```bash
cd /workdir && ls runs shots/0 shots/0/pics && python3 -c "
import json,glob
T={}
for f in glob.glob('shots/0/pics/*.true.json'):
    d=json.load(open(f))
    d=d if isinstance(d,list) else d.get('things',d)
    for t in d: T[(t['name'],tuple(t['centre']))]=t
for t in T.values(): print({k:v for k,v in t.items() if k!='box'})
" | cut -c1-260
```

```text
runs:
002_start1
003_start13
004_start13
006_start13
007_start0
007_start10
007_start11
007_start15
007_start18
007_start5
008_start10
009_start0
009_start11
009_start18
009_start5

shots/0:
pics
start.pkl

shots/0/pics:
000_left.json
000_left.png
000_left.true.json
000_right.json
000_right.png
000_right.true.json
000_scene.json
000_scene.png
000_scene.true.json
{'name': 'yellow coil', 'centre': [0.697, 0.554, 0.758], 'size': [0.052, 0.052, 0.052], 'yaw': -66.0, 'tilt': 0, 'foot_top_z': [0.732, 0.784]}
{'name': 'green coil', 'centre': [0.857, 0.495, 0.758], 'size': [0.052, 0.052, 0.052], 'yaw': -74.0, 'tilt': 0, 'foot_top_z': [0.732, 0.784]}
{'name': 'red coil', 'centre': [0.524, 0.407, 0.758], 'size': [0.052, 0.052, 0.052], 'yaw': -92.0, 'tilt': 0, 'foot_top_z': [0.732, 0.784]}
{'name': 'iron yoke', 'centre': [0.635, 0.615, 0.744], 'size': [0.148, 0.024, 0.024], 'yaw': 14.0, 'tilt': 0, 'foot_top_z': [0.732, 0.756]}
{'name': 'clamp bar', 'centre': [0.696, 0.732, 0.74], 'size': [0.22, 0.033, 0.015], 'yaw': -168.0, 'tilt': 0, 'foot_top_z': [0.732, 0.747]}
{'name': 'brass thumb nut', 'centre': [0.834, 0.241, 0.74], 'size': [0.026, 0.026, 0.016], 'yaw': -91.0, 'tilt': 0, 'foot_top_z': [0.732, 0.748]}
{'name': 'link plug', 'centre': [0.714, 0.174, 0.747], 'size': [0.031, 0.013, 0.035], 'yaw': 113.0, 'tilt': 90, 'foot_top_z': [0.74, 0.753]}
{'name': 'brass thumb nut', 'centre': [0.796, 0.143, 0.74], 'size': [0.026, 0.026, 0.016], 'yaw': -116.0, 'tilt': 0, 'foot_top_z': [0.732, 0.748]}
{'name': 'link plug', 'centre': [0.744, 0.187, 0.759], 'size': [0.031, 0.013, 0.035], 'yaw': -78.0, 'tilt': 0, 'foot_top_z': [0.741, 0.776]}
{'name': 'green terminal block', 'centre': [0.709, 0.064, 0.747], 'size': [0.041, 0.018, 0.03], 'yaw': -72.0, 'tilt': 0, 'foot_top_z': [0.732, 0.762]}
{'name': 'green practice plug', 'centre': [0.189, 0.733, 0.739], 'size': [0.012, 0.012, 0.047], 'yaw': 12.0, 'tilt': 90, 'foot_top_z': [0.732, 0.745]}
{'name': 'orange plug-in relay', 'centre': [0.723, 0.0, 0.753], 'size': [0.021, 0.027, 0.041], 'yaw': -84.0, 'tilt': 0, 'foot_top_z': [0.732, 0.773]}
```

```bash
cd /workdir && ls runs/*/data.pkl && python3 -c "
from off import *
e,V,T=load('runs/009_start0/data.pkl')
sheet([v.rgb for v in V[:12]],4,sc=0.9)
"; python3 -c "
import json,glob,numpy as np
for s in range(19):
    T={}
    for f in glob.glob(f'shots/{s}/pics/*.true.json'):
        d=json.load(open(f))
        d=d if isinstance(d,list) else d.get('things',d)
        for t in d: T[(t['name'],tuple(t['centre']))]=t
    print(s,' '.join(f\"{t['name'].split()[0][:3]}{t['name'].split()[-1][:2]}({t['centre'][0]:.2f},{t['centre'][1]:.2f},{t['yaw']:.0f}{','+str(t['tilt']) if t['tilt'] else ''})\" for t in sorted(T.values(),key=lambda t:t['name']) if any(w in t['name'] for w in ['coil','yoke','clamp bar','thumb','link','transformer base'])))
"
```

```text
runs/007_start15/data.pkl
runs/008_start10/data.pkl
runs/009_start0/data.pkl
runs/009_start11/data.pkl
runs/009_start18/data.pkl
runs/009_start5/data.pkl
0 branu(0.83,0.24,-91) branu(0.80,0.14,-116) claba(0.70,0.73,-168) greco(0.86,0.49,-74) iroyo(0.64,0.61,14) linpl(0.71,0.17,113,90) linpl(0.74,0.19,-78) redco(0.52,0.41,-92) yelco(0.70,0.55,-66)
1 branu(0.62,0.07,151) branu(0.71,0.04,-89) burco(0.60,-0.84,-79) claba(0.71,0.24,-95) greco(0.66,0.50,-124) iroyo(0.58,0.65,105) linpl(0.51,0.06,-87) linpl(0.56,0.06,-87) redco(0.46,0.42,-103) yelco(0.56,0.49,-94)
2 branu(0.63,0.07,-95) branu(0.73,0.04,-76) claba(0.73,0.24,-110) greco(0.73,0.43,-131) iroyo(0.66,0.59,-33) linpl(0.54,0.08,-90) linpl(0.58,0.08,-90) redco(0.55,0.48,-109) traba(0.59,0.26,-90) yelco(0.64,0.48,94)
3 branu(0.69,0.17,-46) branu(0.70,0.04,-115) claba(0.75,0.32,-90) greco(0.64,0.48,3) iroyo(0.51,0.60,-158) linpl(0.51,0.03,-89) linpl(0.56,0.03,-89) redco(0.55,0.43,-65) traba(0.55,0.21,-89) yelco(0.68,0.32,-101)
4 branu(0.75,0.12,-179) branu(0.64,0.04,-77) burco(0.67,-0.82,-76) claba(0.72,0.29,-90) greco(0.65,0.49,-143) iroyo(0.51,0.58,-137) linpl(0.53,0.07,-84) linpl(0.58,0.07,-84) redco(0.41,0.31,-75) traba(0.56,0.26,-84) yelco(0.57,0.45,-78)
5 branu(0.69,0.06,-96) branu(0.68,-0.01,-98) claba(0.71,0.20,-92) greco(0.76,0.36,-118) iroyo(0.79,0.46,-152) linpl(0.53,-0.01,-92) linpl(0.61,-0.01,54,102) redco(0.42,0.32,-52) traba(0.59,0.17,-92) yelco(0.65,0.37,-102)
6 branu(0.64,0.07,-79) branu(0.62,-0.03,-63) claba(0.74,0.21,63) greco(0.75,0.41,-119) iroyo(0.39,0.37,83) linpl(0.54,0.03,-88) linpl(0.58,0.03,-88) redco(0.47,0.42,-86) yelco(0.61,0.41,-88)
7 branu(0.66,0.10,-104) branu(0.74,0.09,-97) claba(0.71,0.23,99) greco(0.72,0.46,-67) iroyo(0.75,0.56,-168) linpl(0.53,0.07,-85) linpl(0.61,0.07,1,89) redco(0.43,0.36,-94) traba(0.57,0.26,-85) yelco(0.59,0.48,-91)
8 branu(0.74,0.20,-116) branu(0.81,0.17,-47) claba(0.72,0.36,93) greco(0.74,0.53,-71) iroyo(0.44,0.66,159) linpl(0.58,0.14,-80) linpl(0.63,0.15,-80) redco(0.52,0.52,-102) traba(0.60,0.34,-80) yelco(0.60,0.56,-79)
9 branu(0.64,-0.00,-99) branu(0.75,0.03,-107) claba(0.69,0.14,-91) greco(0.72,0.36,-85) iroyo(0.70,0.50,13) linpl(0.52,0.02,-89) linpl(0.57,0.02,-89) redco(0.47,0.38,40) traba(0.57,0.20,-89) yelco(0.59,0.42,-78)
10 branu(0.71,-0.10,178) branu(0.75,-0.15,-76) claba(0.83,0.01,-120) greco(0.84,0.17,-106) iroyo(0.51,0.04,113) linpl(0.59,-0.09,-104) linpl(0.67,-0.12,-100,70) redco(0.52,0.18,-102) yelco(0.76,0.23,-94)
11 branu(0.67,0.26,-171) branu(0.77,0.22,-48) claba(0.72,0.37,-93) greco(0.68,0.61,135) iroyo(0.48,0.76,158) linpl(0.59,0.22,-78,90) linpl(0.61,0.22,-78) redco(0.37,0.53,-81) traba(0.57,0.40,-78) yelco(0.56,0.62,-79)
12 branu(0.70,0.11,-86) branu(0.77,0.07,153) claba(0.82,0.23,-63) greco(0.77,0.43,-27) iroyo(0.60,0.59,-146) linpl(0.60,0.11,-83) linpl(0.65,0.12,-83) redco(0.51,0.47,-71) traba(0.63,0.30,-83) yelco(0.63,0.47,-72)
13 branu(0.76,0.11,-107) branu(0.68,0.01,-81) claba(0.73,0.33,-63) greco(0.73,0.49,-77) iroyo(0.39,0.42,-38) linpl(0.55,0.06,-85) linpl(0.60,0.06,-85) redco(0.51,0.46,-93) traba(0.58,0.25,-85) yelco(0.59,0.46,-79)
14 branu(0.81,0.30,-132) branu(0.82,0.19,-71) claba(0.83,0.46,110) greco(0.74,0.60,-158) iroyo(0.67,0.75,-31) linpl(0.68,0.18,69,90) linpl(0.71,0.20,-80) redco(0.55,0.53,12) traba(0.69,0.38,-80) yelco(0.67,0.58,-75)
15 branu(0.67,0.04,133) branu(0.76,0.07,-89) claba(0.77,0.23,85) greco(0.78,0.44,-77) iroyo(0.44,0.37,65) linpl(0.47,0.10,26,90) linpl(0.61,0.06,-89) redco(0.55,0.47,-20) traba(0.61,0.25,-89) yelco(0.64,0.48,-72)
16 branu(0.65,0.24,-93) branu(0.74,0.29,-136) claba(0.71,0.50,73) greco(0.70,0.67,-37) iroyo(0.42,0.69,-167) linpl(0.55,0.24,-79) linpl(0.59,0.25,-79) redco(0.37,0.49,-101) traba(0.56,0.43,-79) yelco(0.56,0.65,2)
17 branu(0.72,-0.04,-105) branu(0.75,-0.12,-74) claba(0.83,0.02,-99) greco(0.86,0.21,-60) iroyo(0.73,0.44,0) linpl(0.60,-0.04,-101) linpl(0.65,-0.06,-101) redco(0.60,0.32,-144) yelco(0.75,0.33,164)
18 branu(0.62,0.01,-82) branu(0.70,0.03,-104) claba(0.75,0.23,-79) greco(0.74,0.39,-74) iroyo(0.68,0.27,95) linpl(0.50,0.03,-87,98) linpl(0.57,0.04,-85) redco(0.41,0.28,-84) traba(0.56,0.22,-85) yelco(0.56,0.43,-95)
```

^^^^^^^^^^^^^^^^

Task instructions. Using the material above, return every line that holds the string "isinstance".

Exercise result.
    d=d if isinstance(d,list) else d.get('things',d)
        d=d if isinstance(d,list) else d.get('things',d)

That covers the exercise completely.